Wenn wieder mehr Schiffe den Hafen anlaufen, hat das Folgen – auch für das Seemannsheim. Denn die soziale Arbeit wird möglich durch Spenden aber auch durch eine Schiffsabgabe der Reeder. Diese geht zurück auf 1951, als die Vereinigung Hamburger Schiffsmakler und Schiffsagenten, der Verein Hamburger Reeder und der Nord-Ostsee-Schiffsmaklerverein erklärten, die sozialgemeinnützigen Seemannsheime mitzufinanzieren. Seither fällt für Schiffe ab bestimmter Größe eine Pauschale an. Die Vereinbarung orientiert sich an einer ähnlichen Abmachung mit der Deutschen Gesellschaft zur Rettung Schiffbrüchiger. Tarif zur Zeit 20 Cent pro 100 TDW (tons dead weight).

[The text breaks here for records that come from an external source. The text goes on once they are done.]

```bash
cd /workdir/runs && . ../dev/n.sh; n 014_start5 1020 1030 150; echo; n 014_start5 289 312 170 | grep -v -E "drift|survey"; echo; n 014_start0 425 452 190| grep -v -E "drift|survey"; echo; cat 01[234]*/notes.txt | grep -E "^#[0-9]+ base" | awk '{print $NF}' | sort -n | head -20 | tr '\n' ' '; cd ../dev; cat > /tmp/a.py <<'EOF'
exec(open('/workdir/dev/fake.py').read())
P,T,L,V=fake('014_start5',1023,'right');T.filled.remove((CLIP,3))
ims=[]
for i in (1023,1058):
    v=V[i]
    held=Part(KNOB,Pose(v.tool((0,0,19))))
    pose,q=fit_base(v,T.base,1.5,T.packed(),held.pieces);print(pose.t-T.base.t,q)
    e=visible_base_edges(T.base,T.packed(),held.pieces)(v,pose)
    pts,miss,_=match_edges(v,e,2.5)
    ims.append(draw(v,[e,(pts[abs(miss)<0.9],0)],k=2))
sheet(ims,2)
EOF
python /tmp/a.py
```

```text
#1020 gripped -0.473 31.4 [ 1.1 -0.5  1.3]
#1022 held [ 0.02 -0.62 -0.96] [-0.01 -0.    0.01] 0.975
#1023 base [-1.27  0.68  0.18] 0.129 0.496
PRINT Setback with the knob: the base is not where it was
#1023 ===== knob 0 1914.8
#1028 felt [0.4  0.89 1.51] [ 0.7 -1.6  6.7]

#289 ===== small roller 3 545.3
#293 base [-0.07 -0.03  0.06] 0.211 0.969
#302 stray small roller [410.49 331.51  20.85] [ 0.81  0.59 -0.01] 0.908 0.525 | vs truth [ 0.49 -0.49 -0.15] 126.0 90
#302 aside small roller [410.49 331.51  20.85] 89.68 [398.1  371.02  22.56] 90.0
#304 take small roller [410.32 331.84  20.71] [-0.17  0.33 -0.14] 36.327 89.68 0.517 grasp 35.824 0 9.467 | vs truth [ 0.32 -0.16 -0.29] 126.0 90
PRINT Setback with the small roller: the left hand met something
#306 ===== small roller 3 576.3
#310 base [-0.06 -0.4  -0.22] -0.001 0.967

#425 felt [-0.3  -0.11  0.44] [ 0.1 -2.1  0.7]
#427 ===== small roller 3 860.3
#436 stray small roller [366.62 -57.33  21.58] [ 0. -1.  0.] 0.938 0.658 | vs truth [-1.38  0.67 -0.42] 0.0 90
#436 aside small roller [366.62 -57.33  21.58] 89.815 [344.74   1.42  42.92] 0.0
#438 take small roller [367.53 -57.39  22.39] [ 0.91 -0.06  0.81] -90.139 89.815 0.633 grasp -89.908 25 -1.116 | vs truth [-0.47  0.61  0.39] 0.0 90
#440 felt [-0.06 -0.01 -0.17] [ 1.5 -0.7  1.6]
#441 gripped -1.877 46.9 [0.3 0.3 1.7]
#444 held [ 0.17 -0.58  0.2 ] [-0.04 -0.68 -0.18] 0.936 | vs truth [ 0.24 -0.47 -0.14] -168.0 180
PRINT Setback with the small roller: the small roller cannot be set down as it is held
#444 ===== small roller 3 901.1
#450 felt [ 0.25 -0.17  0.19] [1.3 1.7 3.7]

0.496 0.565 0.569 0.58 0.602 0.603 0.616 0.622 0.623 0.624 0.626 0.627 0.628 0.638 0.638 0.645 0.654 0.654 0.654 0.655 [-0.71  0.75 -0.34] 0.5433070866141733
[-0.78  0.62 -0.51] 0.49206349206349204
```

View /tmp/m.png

Die soziale Arbeit im Einzelnen: 1.112 (2009: 1.086, +2,6 Prozent) psycho-soziale Gespräche und Gespräche mit Behörden wurden geführt. 278 Behörden-Anträge wurden gestellt (223, +20 Prozent). Für 102 Seeleute wurde eine Heuer gesucht (106, - 4 Prozent). 466 Bescheinigungen und Lebensläufe wurden ausgefertigt (466, -7 Prozent). 16 Seeleute fanden eine intensive Krankenbetreuung. 234 Koffer wurden in der Seemannsmission in Verwahr gegeben, gelagert und wieder ausgegeben. Weitere 131 Koffer werden von Seeleuten verwahrt, die auf einem Schiff angeheuert haben, aber ihren Besitz in der Seemannsmission bis zur Heimkehr sicher aufgehoben wissen möchten.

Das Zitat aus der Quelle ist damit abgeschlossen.